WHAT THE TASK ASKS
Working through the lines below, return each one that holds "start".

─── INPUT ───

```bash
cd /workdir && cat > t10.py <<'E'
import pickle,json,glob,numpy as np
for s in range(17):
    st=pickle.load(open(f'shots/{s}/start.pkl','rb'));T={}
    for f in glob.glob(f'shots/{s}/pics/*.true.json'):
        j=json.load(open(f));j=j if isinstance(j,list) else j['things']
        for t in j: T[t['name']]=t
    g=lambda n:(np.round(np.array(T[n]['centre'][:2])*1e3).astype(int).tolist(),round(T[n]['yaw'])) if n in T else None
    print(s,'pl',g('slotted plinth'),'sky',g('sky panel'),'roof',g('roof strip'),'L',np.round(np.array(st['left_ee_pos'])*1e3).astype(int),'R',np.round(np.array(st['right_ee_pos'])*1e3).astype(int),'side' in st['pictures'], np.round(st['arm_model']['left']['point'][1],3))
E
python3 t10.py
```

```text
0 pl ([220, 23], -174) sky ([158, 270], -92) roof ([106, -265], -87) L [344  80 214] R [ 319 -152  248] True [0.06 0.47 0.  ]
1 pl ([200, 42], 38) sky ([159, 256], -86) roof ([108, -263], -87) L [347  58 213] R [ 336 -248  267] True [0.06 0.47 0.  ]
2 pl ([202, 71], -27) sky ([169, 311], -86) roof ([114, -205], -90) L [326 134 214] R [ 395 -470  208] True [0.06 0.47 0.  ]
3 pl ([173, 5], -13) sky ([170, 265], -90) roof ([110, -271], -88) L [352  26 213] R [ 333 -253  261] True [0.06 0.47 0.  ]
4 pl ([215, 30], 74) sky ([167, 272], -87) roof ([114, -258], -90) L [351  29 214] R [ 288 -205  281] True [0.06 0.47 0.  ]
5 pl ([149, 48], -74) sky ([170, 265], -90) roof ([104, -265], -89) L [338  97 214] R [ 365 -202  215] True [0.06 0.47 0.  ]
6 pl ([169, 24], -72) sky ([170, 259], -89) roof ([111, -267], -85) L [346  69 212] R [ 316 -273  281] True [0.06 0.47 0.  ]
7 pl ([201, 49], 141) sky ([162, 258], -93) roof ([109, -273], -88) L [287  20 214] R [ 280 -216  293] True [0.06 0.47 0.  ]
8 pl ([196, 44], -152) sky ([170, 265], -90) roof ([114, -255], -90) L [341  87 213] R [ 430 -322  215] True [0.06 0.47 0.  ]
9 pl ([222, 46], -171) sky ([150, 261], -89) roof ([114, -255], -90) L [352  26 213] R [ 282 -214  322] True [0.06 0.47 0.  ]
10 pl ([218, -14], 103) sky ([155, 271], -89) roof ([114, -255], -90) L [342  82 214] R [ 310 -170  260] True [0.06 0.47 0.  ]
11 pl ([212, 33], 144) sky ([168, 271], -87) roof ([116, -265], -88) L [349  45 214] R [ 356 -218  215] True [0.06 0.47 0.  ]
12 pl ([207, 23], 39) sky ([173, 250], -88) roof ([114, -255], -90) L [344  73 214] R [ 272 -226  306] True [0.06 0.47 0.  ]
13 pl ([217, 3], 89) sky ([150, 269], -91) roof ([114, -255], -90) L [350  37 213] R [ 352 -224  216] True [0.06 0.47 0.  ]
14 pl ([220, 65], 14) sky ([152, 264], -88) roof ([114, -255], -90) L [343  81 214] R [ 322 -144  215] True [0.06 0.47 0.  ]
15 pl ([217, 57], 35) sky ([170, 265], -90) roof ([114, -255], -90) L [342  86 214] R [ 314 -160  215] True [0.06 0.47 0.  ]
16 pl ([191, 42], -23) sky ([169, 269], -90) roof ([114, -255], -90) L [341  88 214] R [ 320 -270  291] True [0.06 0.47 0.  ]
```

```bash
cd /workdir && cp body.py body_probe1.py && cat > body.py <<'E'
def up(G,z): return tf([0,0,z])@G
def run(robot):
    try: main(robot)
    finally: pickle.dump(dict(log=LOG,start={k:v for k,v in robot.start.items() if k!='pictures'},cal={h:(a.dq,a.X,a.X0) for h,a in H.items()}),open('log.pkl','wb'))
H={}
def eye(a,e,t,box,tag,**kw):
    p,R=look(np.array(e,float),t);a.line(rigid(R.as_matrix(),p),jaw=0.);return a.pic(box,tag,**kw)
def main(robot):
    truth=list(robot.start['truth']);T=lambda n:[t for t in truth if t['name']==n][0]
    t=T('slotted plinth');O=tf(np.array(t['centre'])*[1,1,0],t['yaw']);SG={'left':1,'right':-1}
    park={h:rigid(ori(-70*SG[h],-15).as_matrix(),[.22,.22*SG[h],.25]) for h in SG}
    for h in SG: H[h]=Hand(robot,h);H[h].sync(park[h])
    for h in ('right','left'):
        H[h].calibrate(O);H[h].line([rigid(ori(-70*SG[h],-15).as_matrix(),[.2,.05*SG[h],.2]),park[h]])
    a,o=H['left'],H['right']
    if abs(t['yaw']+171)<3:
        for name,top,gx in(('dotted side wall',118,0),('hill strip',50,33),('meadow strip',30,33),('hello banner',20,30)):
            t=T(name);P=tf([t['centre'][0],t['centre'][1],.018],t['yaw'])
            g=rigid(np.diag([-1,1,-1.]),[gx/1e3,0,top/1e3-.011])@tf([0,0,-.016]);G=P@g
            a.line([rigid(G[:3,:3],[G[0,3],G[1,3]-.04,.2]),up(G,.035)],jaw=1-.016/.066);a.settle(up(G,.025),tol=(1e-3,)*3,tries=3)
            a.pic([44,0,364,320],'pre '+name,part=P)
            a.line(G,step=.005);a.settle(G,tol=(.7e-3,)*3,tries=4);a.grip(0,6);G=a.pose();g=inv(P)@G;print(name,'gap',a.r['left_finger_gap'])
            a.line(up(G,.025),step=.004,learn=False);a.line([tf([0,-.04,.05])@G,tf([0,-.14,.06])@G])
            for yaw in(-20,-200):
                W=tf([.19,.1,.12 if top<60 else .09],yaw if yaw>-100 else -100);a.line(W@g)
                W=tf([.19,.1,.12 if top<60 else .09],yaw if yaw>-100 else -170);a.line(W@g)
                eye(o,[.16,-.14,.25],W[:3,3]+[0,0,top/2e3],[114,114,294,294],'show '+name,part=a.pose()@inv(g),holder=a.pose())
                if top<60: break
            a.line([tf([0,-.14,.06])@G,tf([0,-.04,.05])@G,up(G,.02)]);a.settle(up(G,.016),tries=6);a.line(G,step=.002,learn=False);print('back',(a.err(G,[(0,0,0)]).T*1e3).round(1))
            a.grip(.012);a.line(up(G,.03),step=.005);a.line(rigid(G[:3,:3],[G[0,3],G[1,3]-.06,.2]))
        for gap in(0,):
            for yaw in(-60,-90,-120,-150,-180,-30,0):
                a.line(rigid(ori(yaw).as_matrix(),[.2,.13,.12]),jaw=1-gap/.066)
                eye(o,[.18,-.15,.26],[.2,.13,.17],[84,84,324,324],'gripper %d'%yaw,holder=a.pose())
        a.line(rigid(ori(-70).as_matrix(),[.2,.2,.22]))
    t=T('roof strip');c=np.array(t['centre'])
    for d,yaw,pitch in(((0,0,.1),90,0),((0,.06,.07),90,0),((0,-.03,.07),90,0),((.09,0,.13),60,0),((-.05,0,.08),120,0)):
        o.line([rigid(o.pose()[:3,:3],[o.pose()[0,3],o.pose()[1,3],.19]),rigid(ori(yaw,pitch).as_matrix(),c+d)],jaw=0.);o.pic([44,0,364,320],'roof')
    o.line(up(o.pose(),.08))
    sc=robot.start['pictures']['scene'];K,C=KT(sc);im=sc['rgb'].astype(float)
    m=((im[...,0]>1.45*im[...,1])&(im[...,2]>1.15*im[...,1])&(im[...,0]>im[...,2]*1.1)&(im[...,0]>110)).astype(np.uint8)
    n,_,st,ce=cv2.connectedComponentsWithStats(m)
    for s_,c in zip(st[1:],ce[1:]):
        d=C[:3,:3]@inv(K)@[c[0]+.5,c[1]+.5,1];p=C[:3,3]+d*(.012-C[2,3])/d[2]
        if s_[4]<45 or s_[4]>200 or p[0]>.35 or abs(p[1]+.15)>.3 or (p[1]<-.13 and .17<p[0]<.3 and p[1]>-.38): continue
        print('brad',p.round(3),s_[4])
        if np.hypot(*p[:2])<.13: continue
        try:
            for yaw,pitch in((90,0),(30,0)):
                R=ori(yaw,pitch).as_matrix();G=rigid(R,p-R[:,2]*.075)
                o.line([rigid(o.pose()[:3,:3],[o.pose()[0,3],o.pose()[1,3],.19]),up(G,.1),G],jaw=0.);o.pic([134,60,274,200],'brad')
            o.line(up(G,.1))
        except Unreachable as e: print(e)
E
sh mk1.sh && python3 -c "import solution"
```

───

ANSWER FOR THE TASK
    st=pickle.load(open(f'shots/{s}/start.pkl','rb'));T={}
    finally: pickle.dump(dict(log=LOG,start={k:v for k,v in robot.start.items() if k!='pictures'},cal={h:(a.dq,a.X,a.X0) for h,a in H.items()}),open('log.pkl','wb'))
    truth=list(robot.start['truth']);T=lambda n:[t for t in truth if t['name']==n][0]
    sc=robot.start['pictures']['scene'];K,C=KT(sc);im=sc['rgb'].astype(float)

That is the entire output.